Conversion Rights:    Upon the occurrence of a Change of Control, each holder of Series B Preferred Shares will have the right (unless, prior to the Change of Control Conversion Date, the Company has provided or provides notice of its election to redeem


  some or all of the Series B Preferred Shares held by such holder as described above under “Optional Redemption” or “Special Optional Redemption,” in which case such holder will have the right only with respect to Series B Preferred Shares that are not called for redemption) to convert some or all of the Series B Preferred Shares held by such holder on the Change of Control Conversion Date into a number of the Company’s common shares per Series B Preferred Share equal to the lesser of:
     the quotient obtained by dividing (i) the sum of the $25.00 liquidation preference per Series B Preferred Share plus the amount of any accrued and unpaid dividends thereon to the Change of Control Conversion Date (unless the Change of Control Conversion Date is after a record date for a Series B Preferred Shares dividend payment and prior to the corresponding dividend payment date for the Series B Preferred Shares, in which case no additional amount for such accrued and unpaid dividends will be included in this sum) by (ii) the Common Share Price; and
     3.1348 (referred to as the “Share Cap”), subject to adjustments for any splits, subdivisions or combinations of the Company’s common shares;
  subject, in each case, to provisions for the receipt of alternative consideration under specified circumstances as described in the prospectus supplement.
  As a result of the Share Cap, subject to the immediately succeeding sentence, the number of Company’s common shares (or corresponding alternative consideration, as applicable) issuable or deliverable, as applicable, upon conversion of Series B Preferred Shares in connection with a Change of Control will not exceed 10,815,060 common shares in total (or corresponding alternative consideration, as applicable) (referred to as the “Exchange Cap”).
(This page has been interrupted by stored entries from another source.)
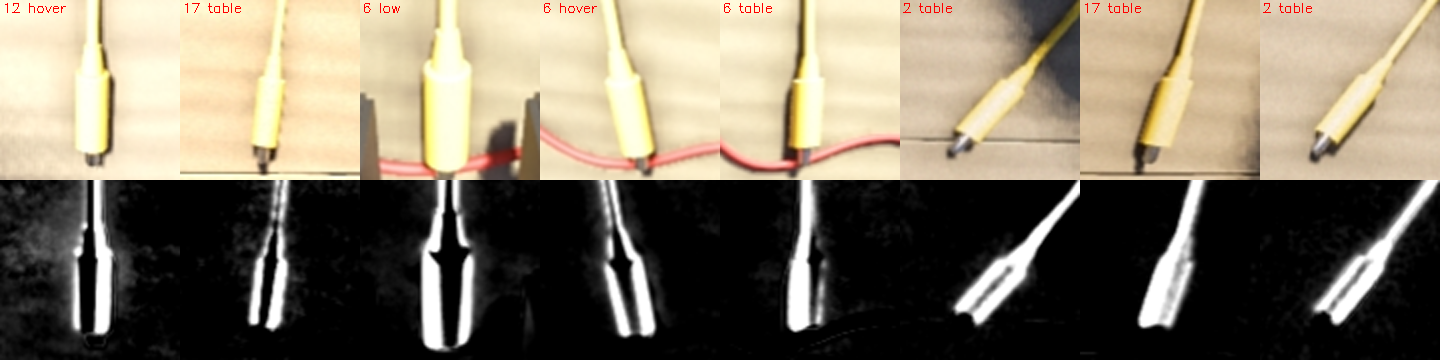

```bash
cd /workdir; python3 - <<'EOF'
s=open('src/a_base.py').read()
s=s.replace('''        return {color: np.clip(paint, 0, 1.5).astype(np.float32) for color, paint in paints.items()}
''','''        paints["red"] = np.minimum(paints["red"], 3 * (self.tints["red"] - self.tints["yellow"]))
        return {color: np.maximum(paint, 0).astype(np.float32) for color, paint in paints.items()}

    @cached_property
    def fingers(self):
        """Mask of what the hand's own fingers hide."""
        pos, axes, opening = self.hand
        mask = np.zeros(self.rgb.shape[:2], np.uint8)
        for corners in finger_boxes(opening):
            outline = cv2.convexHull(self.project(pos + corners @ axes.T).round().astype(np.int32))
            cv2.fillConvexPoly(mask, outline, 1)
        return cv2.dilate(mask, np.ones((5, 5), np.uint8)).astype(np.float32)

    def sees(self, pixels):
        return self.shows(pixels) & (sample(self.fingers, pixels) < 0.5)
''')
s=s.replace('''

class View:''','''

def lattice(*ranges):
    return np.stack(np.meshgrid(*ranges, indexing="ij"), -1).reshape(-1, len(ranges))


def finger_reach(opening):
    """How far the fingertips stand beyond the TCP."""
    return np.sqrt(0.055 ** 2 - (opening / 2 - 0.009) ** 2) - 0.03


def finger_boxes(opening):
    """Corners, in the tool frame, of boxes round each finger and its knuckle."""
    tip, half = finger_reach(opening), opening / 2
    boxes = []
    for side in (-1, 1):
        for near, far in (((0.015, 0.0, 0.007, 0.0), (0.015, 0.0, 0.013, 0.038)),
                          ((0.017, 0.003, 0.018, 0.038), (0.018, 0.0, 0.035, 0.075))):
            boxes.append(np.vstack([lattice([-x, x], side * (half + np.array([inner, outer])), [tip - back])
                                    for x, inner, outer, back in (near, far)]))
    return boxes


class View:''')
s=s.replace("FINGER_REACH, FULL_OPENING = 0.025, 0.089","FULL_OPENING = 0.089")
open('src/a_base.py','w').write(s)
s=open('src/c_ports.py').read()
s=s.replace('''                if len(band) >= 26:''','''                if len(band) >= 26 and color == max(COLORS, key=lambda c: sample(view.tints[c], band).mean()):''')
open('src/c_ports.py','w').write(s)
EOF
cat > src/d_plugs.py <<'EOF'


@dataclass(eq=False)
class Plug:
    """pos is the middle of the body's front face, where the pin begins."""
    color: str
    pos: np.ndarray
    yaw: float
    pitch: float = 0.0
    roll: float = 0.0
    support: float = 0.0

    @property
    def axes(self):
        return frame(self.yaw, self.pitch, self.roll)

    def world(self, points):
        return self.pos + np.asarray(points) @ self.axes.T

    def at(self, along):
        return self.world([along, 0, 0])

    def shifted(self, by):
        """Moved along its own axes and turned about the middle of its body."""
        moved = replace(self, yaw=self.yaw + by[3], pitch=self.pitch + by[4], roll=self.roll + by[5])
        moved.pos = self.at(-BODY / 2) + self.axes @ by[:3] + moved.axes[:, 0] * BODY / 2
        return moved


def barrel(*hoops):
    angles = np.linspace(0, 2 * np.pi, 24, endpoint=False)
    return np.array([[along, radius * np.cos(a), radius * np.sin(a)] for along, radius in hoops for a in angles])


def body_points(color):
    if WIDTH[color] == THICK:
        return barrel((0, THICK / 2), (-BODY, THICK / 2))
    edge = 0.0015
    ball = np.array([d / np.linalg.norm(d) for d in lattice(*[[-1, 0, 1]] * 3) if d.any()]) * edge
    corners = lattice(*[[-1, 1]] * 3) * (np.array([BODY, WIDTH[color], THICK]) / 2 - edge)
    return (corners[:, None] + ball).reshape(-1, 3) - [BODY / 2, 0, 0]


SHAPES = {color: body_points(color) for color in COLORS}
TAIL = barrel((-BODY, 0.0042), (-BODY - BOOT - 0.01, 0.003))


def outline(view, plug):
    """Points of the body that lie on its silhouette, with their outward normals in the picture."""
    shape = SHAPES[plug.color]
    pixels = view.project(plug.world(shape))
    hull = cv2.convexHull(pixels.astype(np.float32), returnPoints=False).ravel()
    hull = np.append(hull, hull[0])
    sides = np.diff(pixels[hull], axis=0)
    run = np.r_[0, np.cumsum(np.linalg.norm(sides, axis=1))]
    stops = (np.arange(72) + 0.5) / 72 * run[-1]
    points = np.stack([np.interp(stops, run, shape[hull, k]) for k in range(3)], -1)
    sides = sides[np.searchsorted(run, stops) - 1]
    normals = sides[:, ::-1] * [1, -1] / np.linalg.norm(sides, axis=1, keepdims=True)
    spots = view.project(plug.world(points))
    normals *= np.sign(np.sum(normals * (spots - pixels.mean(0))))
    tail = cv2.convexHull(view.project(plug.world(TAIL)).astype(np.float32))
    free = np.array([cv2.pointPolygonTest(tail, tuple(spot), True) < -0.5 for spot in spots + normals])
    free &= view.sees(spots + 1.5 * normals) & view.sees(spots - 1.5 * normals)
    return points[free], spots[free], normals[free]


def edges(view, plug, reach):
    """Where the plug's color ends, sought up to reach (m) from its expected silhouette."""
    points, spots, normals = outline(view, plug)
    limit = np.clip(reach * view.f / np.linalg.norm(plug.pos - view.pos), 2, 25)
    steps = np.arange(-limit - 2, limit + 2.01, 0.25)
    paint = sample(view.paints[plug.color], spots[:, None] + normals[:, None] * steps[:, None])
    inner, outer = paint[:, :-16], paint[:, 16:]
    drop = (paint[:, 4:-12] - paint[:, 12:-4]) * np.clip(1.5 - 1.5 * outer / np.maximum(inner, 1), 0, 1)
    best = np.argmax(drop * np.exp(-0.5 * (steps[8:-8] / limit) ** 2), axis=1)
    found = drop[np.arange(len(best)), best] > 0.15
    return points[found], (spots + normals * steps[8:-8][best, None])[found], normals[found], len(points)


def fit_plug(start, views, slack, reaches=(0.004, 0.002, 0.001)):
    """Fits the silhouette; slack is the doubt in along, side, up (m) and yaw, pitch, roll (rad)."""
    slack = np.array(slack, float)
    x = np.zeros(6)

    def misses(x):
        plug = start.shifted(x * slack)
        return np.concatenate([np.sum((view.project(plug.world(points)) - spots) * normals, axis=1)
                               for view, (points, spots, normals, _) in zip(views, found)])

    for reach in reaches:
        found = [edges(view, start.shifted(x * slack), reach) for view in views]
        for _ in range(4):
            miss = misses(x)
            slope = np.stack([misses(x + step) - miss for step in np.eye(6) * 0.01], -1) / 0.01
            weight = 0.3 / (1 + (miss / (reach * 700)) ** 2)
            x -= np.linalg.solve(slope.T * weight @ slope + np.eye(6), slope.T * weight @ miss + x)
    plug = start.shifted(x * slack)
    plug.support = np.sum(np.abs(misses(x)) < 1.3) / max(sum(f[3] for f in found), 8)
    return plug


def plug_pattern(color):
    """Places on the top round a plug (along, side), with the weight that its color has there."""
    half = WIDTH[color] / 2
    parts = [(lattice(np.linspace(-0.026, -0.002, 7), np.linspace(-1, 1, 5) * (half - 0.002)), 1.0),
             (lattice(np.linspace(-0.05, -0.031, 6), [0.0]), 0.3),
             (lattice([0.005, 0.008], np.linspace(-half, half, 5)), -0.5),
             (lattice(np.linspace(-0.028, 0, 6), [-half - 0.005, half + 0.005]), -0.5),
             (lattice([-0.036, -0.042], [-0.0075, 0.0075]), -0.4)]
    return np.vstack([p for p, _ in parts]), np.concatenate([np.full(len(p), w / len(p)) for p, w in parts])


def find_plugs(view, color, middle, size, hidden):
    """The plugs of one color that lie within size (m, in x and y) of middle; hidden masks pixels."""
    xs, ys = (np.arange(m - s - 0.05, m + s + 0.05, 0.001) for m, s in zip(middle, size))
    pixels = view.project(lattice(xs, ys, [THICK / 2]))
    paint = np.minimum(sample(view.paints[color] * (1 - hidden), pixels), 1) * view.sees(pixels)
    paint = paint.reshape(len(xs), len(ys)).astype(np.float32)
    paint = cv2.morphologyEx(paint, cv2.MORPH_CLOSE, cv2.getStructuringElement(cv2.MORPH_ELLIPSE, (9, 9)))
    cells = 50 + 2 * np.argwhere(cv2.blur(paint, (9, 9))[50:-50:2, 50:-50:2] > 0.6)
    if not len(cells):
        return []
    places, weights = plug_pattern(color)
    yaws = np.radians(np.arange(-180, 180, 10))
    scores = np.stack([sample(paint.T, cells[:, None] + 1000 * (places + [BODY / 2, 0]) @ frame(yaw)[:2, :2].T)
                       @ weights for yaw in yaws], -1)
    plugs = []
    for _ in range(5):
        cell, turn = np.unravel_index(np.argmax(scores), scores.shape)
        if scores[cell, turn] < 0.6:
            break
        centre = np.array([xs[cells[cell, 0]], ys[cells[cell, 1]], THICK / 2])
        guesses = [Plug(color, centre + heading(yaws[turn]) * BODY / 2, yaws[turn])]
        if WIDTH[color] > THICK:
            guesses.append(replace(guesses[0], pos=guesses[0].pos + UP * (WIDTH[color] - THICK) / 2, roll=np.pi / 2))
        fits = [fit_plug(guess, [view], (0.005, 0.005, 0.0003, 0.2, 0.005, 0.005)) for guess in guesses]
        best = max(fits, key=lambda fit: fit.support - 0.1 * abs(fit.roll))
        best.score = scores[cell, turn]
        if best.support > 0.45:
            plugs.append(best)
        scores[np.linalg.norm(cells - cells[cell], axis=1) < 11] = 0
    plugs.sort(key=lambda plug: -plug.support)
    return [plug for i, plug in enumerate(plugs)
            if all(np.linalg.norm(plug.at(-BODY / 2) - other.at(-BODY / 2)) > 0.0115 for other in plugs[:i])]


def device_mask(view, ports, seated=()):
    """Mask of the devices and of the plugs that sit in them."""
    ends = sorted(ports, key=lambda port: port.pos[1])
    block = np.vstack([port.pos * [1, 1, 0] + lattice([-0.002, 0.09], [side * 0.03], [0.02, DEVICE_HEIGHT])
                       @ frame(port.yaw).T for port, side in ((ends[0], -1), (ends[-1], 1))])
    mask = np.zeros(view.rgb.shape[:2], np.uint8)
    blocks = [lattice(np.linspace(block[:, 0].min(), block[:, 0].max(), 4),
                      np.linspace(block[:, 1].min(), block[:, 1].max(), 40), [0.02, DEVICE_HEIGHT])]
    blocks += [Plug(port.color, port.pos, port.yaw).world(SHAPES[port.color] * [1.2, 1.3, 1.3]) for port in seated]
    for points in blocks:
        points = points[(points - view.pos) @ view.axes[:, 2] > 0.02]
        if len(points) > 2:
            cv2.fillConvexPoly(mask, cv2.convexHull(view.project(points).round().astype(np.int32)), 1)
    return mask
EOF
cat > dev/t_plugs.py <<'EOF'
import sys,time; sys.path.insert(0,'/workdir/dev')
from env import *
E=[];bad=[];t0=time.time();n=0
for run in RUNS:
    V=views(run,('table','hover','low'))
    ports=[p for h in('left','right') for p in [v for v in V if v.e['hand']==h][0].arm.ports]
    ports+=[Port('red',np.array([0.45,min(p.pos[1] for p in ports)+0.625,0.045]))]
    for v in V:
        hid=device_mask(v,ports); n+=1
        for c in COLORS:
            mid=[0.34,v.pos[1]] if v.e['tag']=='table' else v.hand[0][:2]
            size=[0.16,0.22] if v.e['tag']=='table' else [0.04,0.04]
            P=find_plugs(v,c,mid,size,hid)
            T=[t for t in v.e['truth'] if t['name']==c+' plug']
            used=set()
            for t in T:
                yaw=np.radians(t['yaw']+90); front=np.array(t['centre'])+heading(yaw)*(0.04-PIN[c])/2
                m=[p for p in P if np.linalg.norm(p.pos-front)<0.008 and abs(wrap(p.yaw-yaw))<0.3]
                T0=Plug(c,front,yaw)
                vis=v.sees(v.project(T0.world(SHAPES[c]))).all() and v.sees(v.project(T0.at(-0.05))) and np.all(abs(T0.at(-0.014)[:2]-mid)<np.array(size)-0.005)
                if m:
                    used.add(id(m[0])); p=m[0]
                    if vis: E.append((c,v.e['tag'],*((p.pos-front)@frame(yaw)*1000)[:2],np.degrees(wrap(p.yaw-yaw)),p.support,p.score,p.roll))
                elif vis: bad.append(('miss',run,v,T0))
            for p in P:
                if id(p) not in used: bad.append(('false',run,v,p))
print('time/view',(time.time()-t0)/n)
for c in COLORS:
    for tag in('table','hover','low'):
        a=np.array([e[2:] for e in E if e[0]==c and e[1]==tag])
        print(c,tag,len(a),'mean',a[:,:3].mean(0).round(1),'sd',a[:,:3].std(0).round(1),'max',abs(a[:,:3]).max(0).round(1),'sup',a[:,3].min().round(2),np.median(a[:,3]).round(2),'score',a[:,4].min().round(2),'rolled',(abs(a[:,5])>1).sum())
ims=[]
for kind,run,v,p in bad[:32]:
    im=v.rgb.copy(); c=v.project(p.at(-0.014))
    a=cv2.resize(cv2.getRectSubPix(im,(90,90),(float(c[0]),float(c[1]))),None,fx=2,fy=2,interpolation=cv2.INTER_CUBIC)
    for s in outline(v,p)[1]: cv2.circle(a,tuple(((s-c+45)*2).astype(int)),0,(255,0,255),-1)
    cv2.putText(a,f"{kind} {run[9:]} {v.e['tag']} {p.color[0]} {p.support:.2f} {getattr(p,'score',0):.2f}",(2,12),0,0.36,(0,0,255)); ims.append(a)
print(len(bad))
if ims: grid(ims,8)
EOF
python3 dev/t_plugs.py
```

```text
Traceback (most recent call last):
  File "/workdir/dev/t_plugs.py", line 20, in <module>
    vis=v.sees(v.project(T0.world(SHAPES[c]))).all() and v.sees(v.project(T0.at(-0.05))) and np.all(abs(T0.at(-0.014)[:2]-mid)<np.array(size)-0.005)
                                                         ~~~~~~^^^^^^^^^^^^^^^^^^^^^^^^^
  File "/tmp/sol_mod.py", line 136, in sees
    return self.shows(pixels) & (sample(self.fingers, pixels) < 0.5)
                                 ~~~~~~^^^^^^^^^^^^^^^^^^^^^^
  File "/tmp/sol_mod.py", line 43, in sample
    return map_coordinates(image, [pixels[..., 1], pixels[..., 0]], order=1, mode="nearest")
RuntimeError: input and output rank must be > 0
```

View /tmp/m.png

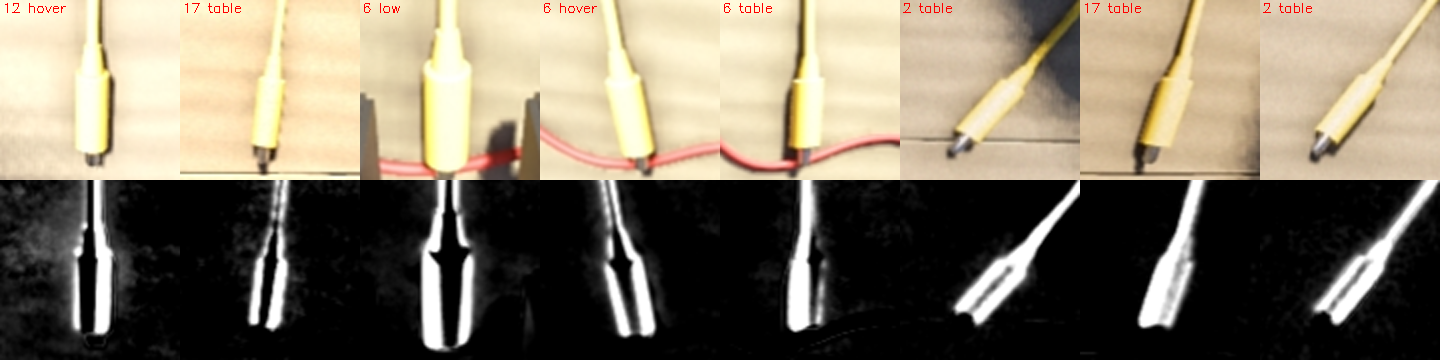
The Exchange Cap is subject to pro rata adjustments for any splits, subdivisions or combinations of the Company’s common shares on the same basis as corresponding adjustments to the Share Cap, and shall be increased on a pro rata basis for any additional Series B Preferred Shares that the Company may issue in the future.
  If, prior to the Change of Control Conversion Date, the Company has provided or provides notice of its election to redeem some or all of the Series B Preferred Shares, whether pursuant to its special optional redemption right or its optional redemption right described above, holders of Series B Preferred Shares will not have the right to convert the Series B Preferred Shares called for redemption, and any Series B Preferred Shares called for redemption that have been tendered for conversion will be redeemed on the applicable redemption date instead of converted on the Change of Control Conversion Date.
  A “Change of Control” will be deemed to have occurred at such time after the original issuance of the Series B Preferred Shares when the following has occurred:
     the acquisition by any person, including any syndicate or group deemed to be a “person” under Section 13(d)(3) of the Securities Exchange Act of 1934, as amended, of beneficial ownership, directly or indirectly,


     through a purchase, merger or other acquisition transaction or series of purchases, mergers or other acquisition transactions of shares of the Company entitling that person to exercise more than 50% of the total voting power of all shares of the Company entitled to vote generally in the election of the Company’s trustees (except that such person will be deemed to have beneficial ownership of all securities that such person has the right to acquire, whether such right is currently exercisable or is exercisable only upon the occurrence of a subsequent condition); and
     following the closing of any transaction referred to in the bullet point above, neither the Company nor the acquiring or surviving entity has a class of common securities (or American Depositary Receipts representing such securities) listed on the New York Stock Exchange (the “NYSE”), the NYSE Amex Equities (the “NYSE Amex”), or the NASDAQ Stock Market (“NASDAQ”), or listed or quoted on an exchange or quotation system that is a successor to the NYSE, the NYSE Amex or NASDAQ.
  The “Change of Control Conversion Date” will be a business day that is no less than 20 days nor more than 35 days after the date on which the Company provides the notice described above to the holders of Series B Preferred Shares.
  The “Common Share Price” will be (i) if the consideration to be received in the Change of Control by the holders of the Company’s common shares is solely cash, the amount of cash consideration per common share or (ii) if the consideration to be received in the Change of Control by holders of the Company’s common shares is other than solely cash (x) the average of the closing sale prices per common share (or, if no closing sale price is reported, the average of the closing bid and ask prices per share or, if more than one in either case, the average of the average closing bid and the average closing ask prices per share) for the ten consecutive trading days immediately preceding, but not including, the date on which such Change of Control occurred as reported on the principal U.S. securities exchange on which the Company’s common shares are then traded, or (y) the average of the last quoted bid prices for the Company’s common shares in the over-the-counter market as reported by Pink OTC Markets Inc. or similar organization for the ten consecutive trading days immediately preceding, but not including, the date on which such Change of Control occurred, if the Company’s common shares are not then listed for trading on a U.S. securities exchange.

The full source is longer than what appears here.